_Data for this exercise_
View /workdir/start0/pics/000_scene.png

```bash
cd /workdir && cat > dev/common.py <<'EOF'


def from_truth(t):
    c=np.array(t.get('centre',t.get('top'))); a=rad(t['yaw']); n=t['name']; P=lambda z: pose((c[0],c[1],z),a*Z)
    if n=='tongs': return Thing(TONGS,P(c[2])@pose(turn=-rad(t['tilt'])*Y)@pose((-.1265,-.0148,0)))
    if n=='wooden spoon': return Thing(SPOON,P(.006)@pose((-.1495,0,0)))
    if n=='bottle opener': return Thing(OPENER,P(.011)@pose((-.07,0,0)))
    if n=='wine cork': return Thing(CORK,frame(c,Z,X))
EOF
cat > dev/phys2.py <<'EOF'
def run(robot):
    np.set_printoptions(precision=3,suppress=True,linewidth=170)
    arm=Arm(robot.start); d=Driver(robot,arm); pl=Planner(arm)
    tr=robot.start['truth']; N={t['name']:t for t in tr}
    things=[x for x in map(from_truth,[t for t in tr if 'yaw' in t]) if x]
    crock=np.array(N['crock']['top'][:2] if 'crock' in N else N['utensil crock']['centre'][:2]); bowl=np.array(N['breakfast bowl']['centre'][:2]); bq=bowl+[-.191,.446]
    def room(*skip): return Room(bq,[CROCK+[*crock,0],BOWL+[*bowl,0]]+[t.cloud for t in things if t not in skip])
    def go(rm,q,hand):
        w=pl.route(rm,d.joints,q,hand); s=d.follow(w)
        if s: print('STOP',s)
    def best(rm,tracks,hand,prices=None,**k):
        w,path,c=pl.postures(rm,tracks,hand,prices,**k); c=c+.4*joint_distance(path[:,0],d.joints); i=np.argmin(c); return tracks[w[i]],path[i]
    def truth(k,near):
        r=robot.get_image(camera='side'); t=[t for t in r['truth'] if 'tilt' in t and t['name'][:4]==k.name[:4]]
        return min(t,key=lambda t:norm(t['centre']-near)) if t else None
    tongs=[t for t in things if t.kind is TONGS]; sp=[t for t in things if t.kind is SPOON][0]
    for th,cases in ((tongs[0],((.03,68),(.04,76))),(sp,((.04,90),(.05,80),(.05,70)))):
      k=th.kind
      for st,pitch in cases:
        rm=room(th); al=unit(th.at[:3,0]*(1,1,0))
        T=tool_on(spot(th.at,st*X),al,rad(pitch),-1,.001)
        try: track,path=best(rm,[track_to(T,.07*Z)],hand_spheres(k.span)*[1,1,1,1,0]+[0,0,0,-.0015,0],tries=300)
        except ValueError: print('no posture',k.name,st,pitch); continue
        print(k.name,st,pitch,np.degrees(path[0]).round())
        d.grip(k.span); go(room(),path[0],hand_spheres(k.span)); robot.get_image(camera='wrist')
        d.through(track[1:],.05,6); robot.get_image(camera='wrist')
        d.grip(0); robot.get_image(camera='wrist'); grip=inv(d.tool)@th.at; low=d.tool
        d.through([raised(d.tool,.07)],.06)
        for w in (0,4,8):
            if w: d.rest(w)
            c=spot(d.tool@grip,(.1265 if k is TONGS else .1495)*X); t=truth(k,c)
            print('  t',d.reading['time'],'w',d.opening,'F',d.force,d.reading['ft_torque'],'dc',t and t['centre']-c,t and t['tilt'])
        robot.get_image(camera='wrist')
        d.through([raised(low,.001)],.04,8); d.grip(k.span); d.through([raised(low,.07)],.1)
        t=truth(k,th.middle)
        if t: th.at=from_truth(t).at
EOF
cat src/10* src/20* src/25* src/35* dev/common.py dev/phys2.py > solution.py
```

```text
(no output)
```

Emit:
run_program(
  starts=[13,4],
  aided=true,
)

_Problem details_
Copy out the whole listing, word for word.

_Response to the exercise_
View /workdir/start0/pics/000_scene.png

```bash
cd /workdir && cat > dev/common.py <<'EOF'


def from_truth(t):
    c=np.array(t.get('centre',t.get('top'))); a=rad(t['yaw']); n=t['name']; P=lambda z: pose((c[0],c[1],z),a*Z)
    if n=='tongs': return Thing(TONGS,P(c[2])@pose(turn=-rad(t['tilt'])*Y)@pose((-.1265,-.0148,0)))
    if n=='wooden spoon': return Thing(SPOON,P(.006)@pose((-.1495,0,0)))
    if n=='bottle opener': return Thing(OPENER,P(.011)@pose((-.07,0,0)))
    if n=='wine cork': return Thing(CORK,frame(c,Z,X))
EOF
cat > dev/phys2.py <<'EOF'
def run(robot):
    np.set_printoptions(precision=3,suppress=True,linewidth=170)
    arm=Arm(robot.start); d=Driver(robot,arm); pl=Planner(arm)
    tr=robot.start['truth']; N={t['name']:t for t in tr}
    things=[x for x in map(from_truth,[t for t in tr if 'yaw' in t]) if x]
    crock=np.array(N['crock']['top'][:2] if 'crock' in N else N['utensil crock']['centre'][:2]); bowl=np.array(N['breakfast bowl']['centre'][:2]); bq=bowl+[-.191,.446]
    def room(*skip): return Room(bq,[CROCK+[*crock,0],BOWL+[*bowl,0]]+[t.cloud for t in things if t not in skip])
    def go(rm,q,hand):
        w=pl.route(rm,d.joints,q,hand); s=d.follow(w)
        if s: print('STOP',s)
    def best(rm,tracks,hand,prices=None,**k):
        w,path,c=pl.postures(rm,tracks,hand,prices,**k); c=c+.4*joint_distance(path[:,0],d.joints); i=np.argmin(c); return tracks[w[i]],path[i]
    def truth(k,near):
        r=robot.get_image(camera='side'); t=[t for t in r['truth'] if 'tilt' in t and t['name'][:4]==k.name[:4]]
        return min(t,key=lambda t:norm(t['centre']-near)) if t else None
    tongs=[t for t in things if t.kind is TONGS]; sp=[t for t in things if t.kind is SPOON][0]
    for th,cases in ((tongs[0],((.03,68),(.04,76))),(sp,((.04,90),(.05,80),(.05,70)))):
      k=th.kind
      for st,pitch in cases:
        rm=room(th); al=unit(th.at[:3,0]*(1,1,0))
        T=tool_on(spot(th.at,st*X),al,rad(pitch),-1,.001)
        try: track,path=best(rm,[track_to(T,.07*Z)],hand_spheres(k.span)*[1,1,1,1,0]+[0,0,0,-.0015,0],tries=300)
        except ValueError: print('no posture',k.name,st,pitch); continue
        print(k.name,st,pitch,np.degrees(path[0]).round())
        d.grip(k.span); go(room(),path[0],hand_spheres(k.span)); robot.get_image(camera='wrist')
        d.through(track[1:],.05,6); robot.get_image(camera='wrist')
        d.grip(0); robot.get_image(camera='wrist'); grip=inv(d.tool)@th.at; low=d.tool
        d.through([raised(d.tool,.07)],.06)
        for w in (0,4,8):
            if w: d.rest(w)
            c=spot(d.tool@grip,(.1265 if k is TONGS else .1495)*X); t=truth(k,c)
            print('  t',d.reading['time'],'w',d.opening,'F',d.force,d.reading['ft_torque'],'dc',t and t['centre']-c,t and t['tilt'])
        robot.get_image(camera='wrist')
        d.through([raised(low,.001)],.04,8); d.grip(k.span); d.through([raised(low,.07)],.1)
        t=truth(k,th.middle)
        if t: th.at=from_truth(t).at
EOF
cat src/10* src/20* src/25* src/35* dev/common.py dev/phys2.py > solution.py
```

```text
(no output)
```

Emit:
run_program(
  starts=[13,4],
  aided=true,
)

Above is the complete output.